The city of Lafayette's architecture is diverse, with a collection of more than eight downtown structures listed within the National Register of Historic Places. Downtown Lafayette landmarks include Old Lafayette City Hall and the Cathedral of Saint John the Evangelist.
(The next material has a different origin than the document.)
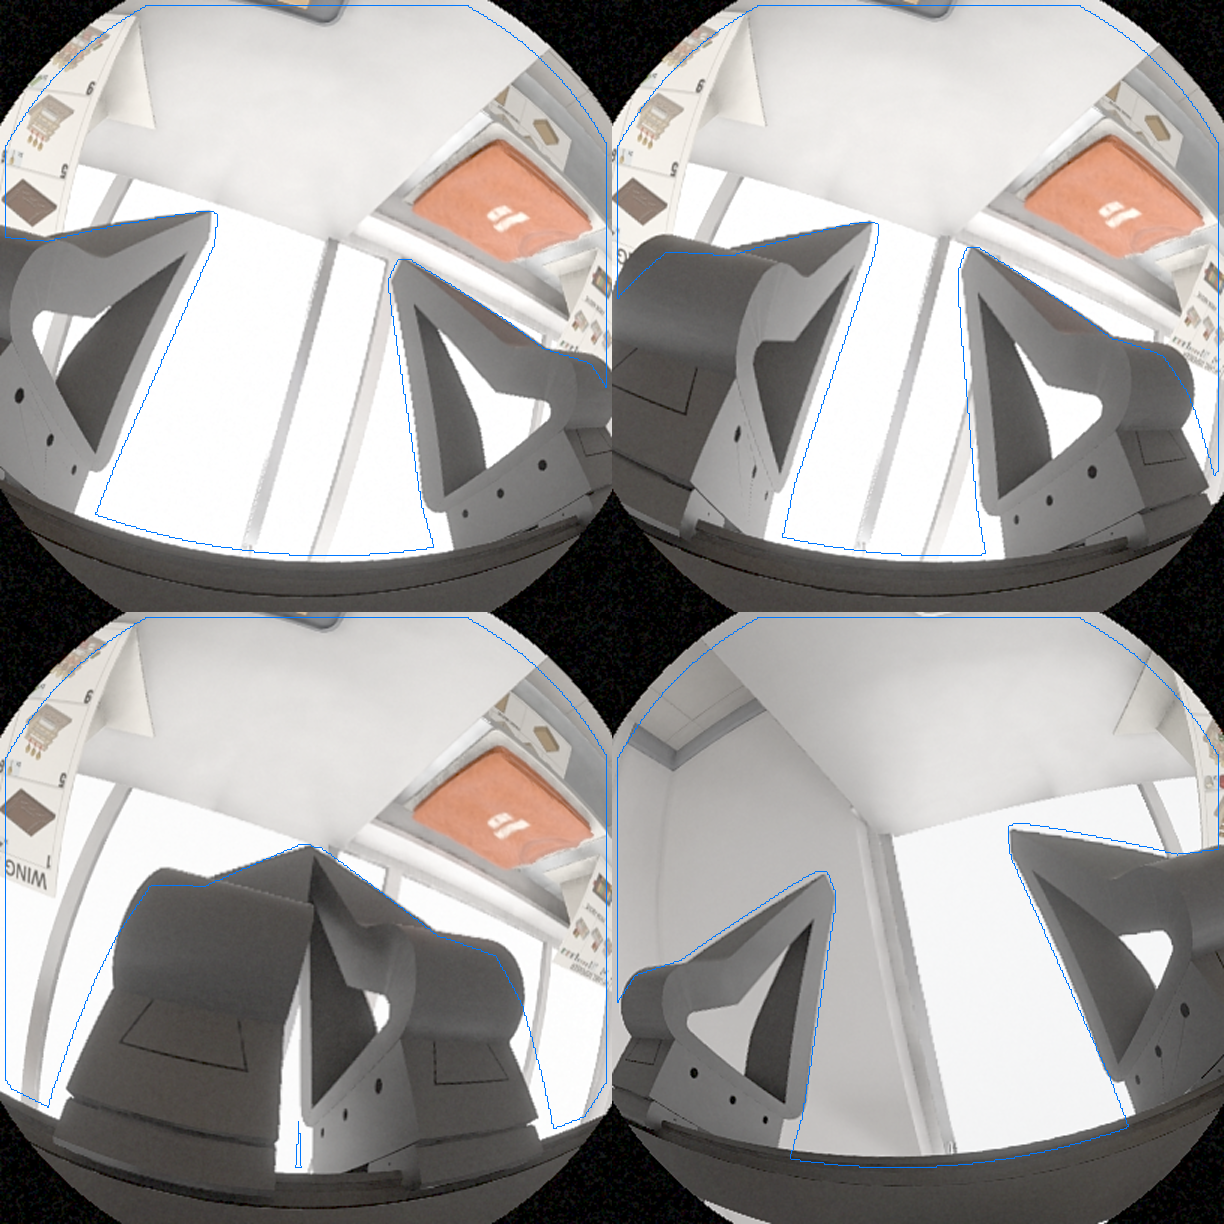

Near these structures, Chase and Doubletree have been the area's tallest buildings at 15 and 16 stories.

With the announcement of the latest addition to the city in over 40 years, two high-rise towers were planned and would stand 4 stories higher. In October 2021, it was announced only one high-rise tower would be constructed citing lack of interest in condominiums within the area; the project was halted in January 2022 citing further difficulties. The attempted construction of new high-rises within the heart of the city followed efforts to redevelop the downtown area in the 2010s and attract further residents. Alongside high-rise construction projects throughout the downtown area, a 70-unit apartment development began in early 2022 spurring continued interest in urban development.

===Climate===
Lafayette's climate is described as humid subtropical using Köppen climate classification. It has year-round precipitation, especially during summertime. Lafayette's highest temperature was 110 °F on August 27, 2023 and the lowest temperature was 4 °F on January 22, 2025; it has hot, moist summers and warm, damp winters.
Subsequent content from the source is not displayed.